OpenAI não alertou autoridades sobre conta banida antes do massacre
A OpenAI, empresa responsável pelo ChatGPT, admitiu falha ao não notificar as autoridades sobre uma conta banida meses antes de um massacre ocorrido em fevereiro em Tumbler Ridge, na Colúmbia Britânica, Canadá. O crime resultou em oito mortes e dezenas de feridos.
Conta do ChatGPT foi banida por discussões sobre violência armada
Investigações revelaram que a conta do ChatGPT da autora do massacre, Jesse Van Rootselaar, havia sido banida pela OpenAI em junho do ano anterior. A empresa identificou que a conta continha discussões sobre cenários de violência com armas, mas não acionou as autoridades.
A negligência da OpenAI levanta questões éticas sobre o papel da tecnologia na sociedade moderna e sua contribuição para comportamentos perigosos, como perseguições e atos violentos.
Sam Altman emite pedido de desculpas
Em uma carta aberta publicada em 23 de abril e dirigida à comunidade de Tumbler Ridge, Sam Altman, CEO da OpenAI, assumiu a responsabilidade pela falha e pediu desculpas.
"Lamento profundamente que não tenhamos alertado as autoridades sobre a conta banida em junho. Sei que palavras nunca serão suficientes, mas acredito que um pedido de desculpas é necessário para reconhecer o dano e a perda irreversível sofrida pela sua comunidade."
— Sam Altman, CEO da OpenAI
Altman também expressou condolências às famílias afetadas: "Ninguém deveria ter que passar por uma tragédia como esta. Não consigo imaginar nada pior neste mundo do que perder um filho."
Críticas ao pedido de desculpas
O premier da Colúmbia Britânica, David Eby, considerou o pedido de desculpas da OpenAI insuficiente diante da devastação causada às famílias de Tumbler Ridge.
"O pedido de desculpas é necessário, mas extremamente insuficiente diante da devastação causada às famílias de Tumbler Ridge."
— David Eby, Premier da Colúmbia Britânica
Mudanças anunciadas pela OpenAI
Após o incidente, a OpenAI anunciou medidas para evitar casos semelhantes no futuro. Segundo Ann O’Leary, chefe de políticas globais da empresa, especialistas em saúde mental e comportamento passaram a avaliar casos de risco com mais rigor.

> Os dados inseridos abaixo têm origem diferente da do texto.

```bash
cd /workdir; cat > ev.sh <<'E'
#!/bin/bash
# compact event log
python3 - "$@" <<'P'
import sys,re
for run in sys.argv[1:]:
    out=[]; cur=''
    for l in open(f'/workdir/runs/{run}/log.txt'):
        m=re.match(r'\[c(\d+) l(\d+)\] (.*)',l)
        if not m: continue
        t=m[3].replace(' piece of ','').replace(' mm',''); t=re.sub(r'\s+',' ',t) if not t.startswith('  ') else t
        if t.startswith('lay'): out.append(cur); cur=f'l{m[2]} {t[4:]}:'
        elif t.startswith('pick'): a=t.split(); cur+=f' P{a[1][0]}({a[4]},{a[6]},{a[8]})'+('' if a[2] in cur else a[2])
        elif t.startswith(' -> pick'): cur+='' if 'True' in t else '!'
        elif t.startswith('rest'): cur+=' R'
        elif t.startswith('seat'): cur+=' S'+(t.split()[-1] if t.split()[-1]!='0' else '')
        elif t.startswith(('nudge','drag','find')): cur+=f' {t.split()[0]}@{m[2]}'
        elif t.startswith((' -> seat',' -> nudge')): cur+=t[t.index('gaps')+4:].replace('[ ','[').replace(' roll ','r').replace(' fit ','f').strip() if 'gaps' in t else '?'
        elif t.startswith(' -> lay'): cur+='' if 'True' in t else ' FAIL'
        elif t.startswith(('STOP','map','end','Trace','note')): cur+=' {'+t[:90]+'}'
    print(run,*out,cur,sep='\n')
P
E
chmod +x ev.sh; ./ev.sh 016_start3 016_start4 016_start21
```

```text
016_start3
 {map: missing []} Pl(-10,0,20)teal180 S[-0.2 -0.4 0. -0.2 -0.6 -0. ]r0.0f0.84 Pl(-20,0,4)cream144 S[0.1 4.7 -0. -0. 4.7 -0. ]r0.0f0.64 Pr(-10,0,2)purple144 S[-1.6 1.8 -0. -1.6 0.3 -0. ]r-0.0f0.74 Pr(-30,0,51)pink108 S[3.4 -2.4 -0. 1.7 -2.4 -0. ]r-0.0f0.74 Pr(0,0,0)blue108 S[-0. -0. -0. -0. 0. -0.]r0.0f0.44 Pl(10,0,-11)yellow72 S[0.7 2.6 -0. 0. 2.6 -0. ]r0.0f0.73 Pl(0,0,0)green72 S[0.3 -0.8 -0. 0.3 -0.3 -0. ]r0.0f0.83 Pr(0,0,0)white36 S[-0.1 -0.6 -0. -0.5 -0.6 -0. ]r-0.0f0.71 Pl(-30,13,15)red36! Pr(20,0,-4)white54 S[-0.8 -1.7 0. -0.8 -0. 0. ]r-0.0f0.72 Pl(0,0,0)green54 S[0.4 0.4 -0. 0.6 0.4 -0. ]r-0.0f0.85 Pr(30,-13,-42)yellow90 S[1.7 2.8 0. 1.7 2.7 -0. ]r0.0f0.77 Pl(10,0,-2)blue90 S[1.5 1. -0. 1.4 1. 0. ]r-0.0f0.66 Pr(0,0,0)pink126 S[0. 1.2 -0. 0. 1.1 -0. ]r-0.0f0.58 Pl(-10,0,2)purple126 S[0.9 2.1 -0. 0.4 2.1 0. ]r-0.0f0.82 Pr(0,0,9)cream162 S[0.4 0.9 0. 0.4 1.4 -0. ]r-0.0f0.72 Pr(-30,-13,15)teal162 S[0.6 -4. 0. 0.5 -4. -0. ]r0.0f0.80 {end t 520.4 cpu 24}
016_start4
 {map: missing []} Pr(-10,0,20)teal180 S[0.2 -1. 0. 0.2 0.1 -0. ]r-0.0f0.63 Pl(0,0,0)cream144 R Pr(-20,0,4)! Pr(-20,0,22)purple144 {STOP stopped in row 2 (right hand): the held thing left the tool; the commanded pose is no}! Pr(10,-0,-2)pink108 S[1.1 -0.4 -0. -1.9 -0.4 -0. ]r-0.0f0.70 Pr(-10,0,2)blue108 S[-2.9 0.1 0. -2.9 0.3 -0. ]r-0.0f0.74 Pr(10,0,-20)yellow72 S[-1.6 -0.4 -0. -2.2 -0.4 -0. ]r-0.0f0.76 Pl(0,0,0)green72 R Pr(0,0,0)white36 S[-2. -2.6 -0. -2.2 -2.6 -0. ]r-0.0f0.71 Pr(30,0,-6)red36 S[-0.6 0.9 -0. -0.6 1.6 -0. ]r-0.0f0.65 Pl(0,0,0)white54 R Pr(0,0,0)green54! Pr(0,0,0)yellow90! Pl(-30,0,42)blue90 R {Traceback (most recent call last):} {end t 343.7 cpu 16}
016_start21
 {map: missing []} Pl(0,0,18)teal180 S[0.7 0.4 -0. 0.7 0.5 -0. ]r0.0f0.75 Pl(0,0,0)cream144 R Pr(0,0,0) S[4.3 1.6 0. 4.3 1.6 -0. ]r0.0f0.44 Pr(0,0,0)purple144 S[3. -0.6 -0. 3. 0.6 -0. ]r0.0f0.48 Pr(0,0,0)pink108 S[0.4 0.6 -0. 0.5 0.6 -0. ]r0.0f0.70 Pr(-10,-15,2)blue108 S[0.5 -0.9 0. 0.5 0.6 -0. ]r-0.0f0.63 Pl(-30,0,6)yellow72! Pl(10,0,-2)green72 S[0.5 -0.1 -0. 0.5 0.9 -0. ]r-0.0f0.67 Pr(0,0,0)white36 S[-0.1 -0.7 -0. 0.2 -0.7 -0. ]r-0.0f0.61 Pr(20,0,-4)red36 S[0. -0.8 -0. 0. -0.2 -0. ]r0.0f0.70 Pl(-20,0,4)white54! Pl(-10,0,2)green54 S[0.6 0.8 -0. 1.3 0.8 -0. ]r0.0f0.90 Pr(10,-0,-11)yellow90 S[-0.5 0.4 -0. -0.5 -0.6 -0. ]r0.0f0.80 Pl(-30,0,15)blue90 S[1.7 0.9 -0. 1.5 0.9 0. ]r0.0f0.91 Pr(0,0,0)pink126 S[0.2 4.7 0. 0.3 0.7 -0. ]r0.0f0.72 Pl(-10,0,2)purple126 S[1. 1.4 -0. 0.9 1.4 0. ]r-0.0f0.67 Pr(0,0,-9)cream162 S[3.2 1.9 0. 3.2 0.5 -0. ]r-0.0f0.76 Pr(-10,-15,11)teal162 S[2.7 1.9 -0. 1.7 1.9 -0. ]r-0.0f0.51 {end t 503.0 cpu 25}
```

A empresa também flexibilizou seus critérios de encaminhamento para autoridades, reconhecendo que usuários podem não detalhar planos de violência em conversas com o ChatGPT, mas ainda assim representar riscos.
Em sua carta, O’Leary afirmou: "Com base em nossas aprendizagens contínuas, sob nosso protocolo aprimorado de encaminhamento para autoridades, teríamos encaminhado a conta banida em junho de 2025 para as autoridades se fosse descoberta hoje."
Altman, em seu pedido de desculpas, prometeu trabalhar com "todos os níveis de governo" para evitar tragédias semelhantes no futuro.
Outro caso envolvendo ChatGPT: massacre na Flórida
O massacre de Tumbler Ridge não foi o único caso recente envolvendo o ChatGPT. Em junho de 2024, Phoenix Ikner, estudante da Universidade Estadual da Flórida, matou duas pessoas e feriu outras sete em um ataque no campus universitário.
Transcrições reveladas recentemente mostram que Ikner teve conversas extensas e perturbadoras com o ChatGPT, incluindo discussões detalhadas sobre planos para o ataque.
Impacto da tecnologia e responsabilidade das empresas
A sequência de casos envolvendo o ChatGPT levanta discussões sobre o papel da inteligência artificial na prevenção de crimes e a responsabilidade das empresas de tecnologia em monitorar e agir diante de comportamentos de risco.
A OpenAI, que recentemente lançou o GPT-4, enfrenta crescente pressão para implementar medidas mais eficazes de segurança e prevenção, garantindo que ferramentas como o ChatGPT não sejam usadas para planejar ou facilitar atos violentos.